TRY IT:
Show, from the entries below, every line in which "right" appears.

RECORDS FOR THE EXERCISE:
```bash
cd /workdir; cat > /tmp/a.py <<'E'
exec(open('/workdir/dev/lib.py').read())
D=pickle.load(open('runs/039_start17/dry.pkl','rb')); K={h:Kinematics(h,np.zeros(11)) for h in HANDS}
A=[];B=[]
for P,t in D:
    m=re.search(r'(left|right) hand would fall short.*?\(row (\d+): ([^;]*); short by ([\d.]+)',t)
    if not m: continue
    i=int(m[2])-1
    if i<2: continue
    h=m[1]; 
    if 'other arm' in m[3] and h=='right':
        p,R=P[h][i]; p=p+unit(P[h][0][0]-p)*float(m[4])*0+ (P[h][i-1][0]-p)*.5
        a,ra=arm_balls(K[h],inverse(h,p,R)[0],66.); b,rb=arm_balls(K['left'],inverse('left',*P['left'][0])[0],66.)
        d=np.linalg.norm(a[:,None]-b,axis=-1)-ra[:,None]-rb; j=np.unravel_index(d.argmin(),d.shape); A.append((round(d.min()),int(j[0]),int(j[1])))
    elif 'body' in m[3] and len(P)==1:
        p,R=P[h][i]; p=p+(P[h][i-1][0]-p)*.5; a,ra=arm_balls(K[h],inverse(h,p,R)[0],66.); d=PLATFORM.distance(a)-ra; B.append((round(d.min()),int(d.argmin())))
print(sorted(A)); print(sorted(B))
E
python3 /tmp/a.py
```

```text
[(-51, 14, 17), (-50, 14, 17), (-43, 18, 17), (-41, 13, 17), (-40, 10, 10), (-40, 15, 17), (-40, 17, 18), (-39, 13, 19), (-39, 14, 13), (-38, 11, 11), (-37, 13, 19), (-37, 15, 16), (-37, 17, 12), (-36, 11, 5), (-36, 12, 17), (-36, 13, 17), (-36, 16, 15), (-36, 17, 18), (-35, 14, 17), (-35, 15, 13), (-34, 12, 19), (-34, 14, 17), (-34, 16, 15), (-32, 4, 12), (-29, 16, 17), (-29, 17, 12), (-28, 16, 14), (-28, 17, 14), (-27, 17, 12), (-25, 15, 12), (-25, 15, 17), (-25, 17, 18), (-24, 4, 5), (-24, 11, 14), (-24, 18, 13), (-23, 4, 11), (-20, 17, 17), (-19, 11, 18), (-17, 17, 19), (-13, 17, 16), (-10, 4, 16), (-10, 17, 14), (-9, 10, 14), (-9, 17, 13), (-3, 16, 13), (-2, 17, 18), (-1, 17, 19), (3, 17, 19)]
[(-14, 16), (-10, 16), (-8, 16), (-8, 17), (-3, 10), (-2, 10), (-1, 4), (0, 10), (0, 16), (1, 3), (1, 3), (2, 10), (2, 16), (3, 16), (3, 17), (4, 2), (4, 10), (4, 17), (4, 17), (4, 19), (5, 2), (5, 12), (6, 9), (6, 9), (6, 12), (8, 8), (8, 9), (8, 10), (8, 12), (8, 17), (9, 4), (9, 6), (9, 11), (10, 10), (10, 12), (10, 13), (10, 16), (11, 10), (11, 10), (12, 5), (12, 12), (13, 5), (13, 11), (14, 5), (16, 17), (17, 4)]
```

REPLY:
    m=re.search(r'(left|right) hand would fall short.*?\(row (\d+): ([^;]*); short by ([\d.]+)',t)
    if 'other arm' in m[3] and h=='right':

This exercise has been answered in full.